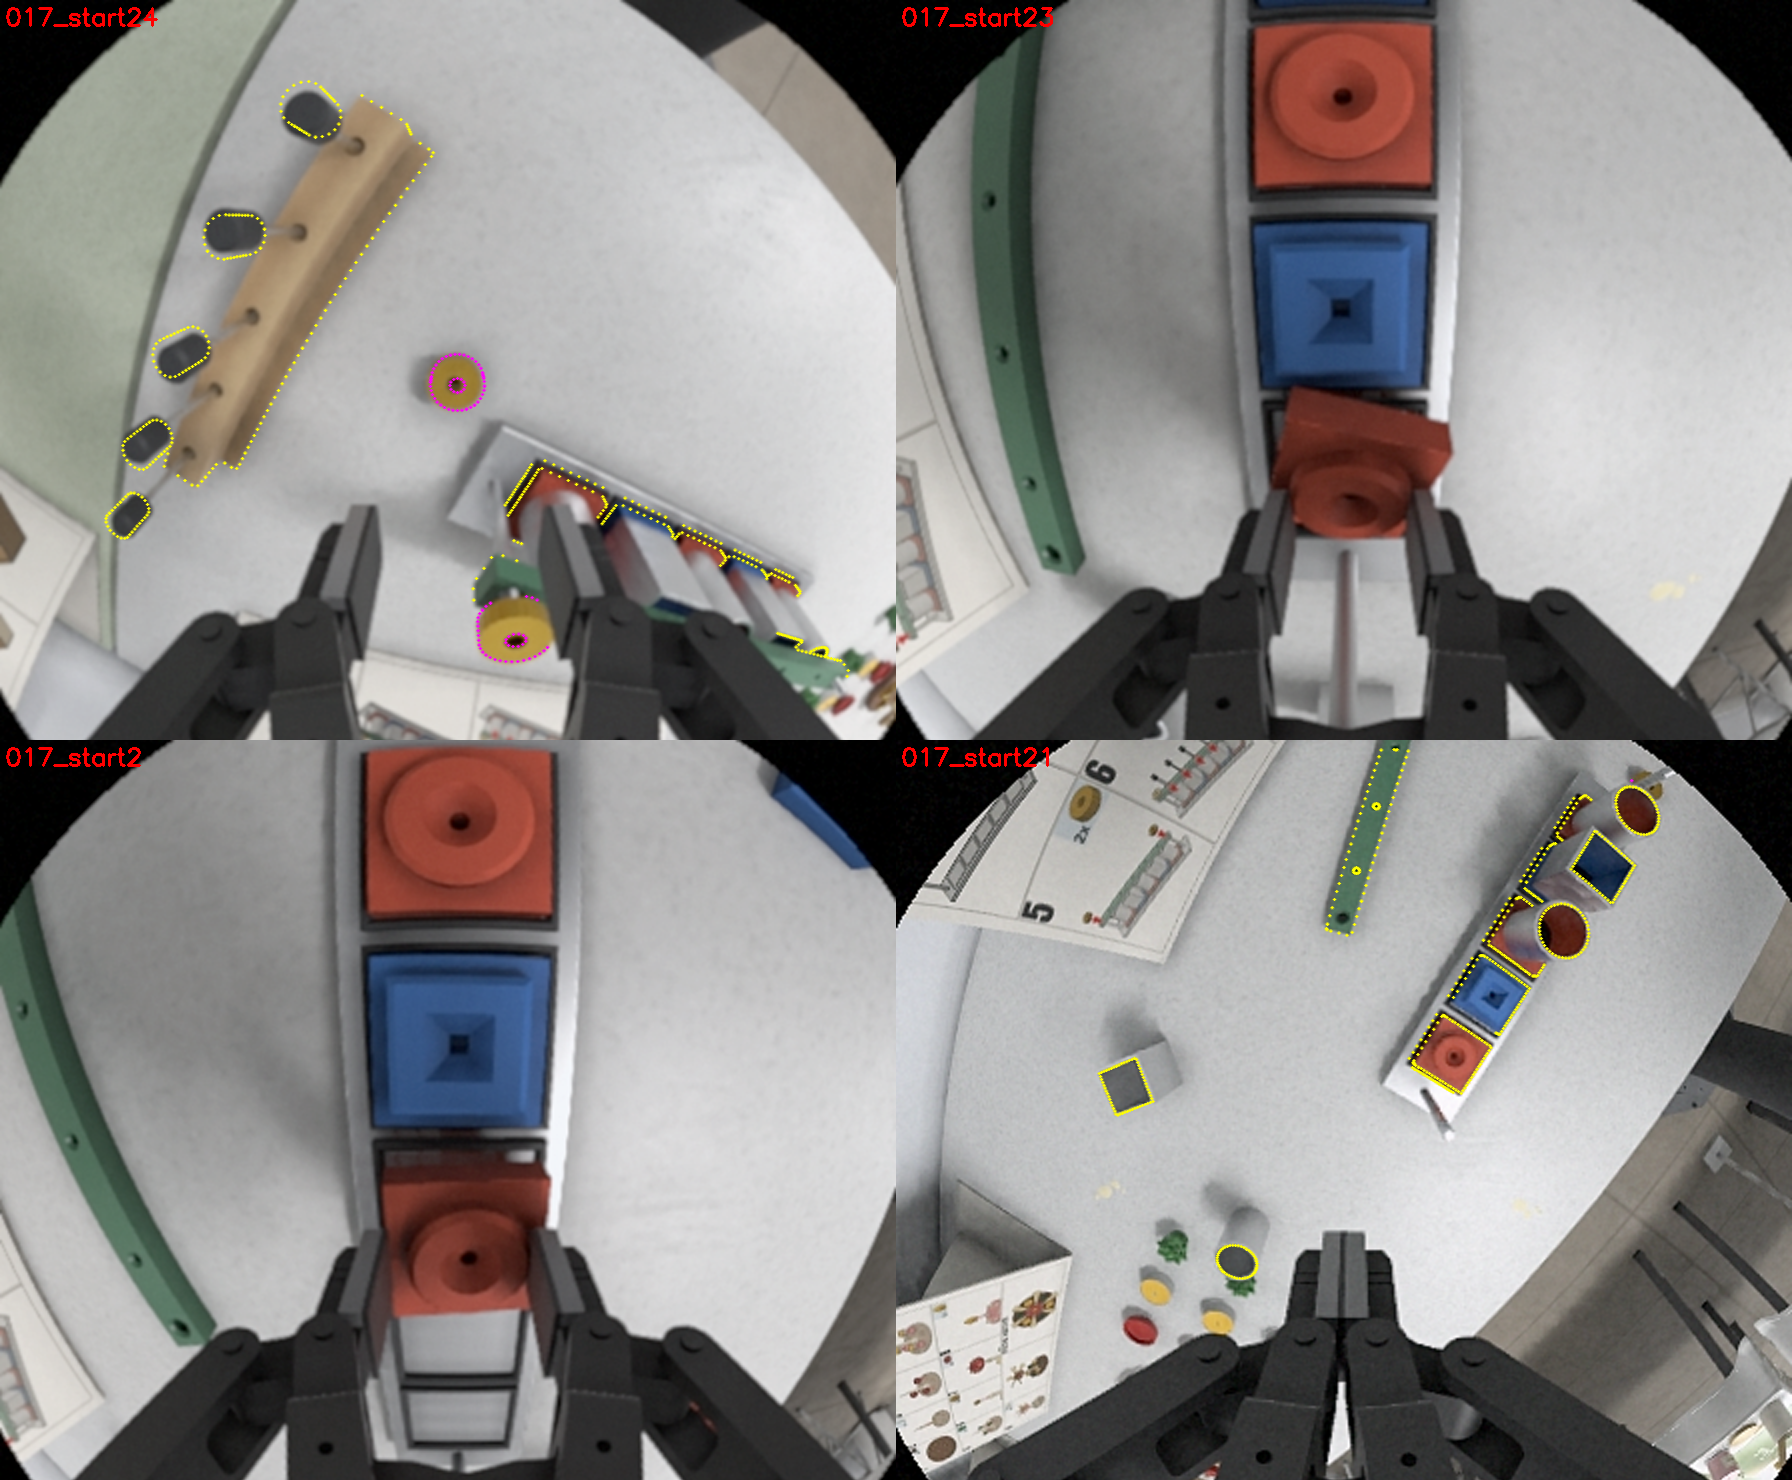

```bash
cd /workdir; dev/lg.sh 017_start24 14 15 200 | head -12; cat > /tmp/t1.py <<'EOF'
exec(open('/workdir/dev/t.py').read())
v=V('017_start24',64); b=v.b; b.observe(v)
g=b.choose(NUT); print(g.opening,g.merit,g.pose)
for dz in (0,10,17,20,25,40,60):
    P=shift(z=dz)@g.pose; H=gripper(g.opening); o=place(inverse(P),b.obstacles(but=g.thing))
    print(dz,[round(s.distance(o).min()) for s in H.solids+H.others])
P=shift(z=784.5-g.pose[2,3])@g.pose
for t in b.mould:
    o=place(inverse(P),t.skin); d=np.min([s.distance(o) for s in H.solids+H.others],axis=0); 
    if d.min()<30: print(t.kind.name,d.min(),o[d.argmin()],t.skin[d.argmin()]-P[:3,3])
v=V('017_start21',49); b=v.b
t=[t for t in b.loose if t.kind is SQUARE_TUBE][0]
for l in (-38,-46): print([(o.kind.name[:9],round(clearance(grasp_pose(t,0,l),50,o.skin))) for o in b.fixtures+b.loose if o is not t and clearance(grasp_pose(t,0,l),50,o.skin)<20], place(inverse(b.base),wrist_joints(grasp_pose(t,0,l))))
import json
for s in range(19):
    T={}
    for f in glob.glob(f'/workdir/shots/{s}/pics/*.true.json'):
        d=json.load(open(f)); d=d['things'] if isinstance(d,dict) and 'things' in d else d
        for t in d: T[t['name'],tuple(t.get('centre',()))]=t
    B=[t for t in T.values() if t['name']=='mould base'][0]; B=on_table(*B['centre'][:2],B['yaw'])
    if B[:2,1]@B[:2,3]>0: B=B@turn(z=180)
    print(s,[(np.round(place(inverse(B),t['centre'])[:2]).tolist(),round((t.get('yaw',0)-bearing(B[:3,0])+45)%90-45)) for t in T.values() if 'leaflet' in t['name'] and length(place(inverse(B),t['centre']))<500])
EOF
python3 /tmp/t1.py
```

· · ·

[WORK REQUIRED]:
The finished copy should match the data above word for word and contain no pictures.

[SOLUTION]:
```bash
cd /workdir; dev/lg.sh 017_start24 14 15 200 | head -12; cat > /tmp/t1.py <<'EOF'
exec(open('/workdir/dev/t.py').read())
v=V('017_start24',64); b=v.b; b.observe(v)
g=b.choose(NUT); print(g.opening,g.merit,g.pose)
for dz in (0,10,17,20,25,40,60):
    P=shift(z=dz)@g.pose; H=gripper(g.opening); o=place(inverse(P),b.obstacles(but=g.thing))
    print(dz,[round(s.distance(o).min()) for s in H.solids+H.others])
P=shift(z=784.5-g.pose[2,3])@g.pose
for t in b.mould:
    o=place(inverse(P),t.skin); d=np.min([s.distance(o) for s in H.solids+H.others],axis=0); 
    if d.min()<30: print(t.kind.name,d.min(),o[d.argmin()],t.skin[d.argmin()]-P[:3,3])
v=V('017_start21',49); b=v.b
t=[t for t in b.loose if t.kind is SQUARE_TUBE][0]
for l in (-38,-46): print([(o.kind.name[:9],round(clearance(grasp_pose(t,0,l),50,o.skin))) for o in b.fixtures+b.loose if o is not t and clearance(grasp_pose(t,0,l),50,o.skin)<20], place(inverse(b.base),wrist_joints(grasp_pose(t,0,l))))
import json
for s in range(19):
    T={}
    for f in glob.glob(f'/workdir/shots/{s}/pics/*.true.json'):
        d=json.load(open(f)); d=d['things'] if isinstance(d,dict) and 'things' in d else d
        for t in d: T[t['name'],tuple(t.get('centre',()))]=t
    B=[t for t in T.values() if t['name']=='mould base'][0]; B=on_table(*B['centre'][:2],B['yaw'])
    if B[:2,1]@B[:2,3]>0: B=B@turn(z=180)
    print(s,[(np.round(place(inverse(B),t['centre'])[:2]).tolist(),round((t.get('yaw',0)-bearing(B[:3,0])+45)%90-45)) for t in T.values() if 'leaflet' in t['name'] and length(place(inverse(B),t['centre']))<500])
EOF
python3 /tmp/t1.py
```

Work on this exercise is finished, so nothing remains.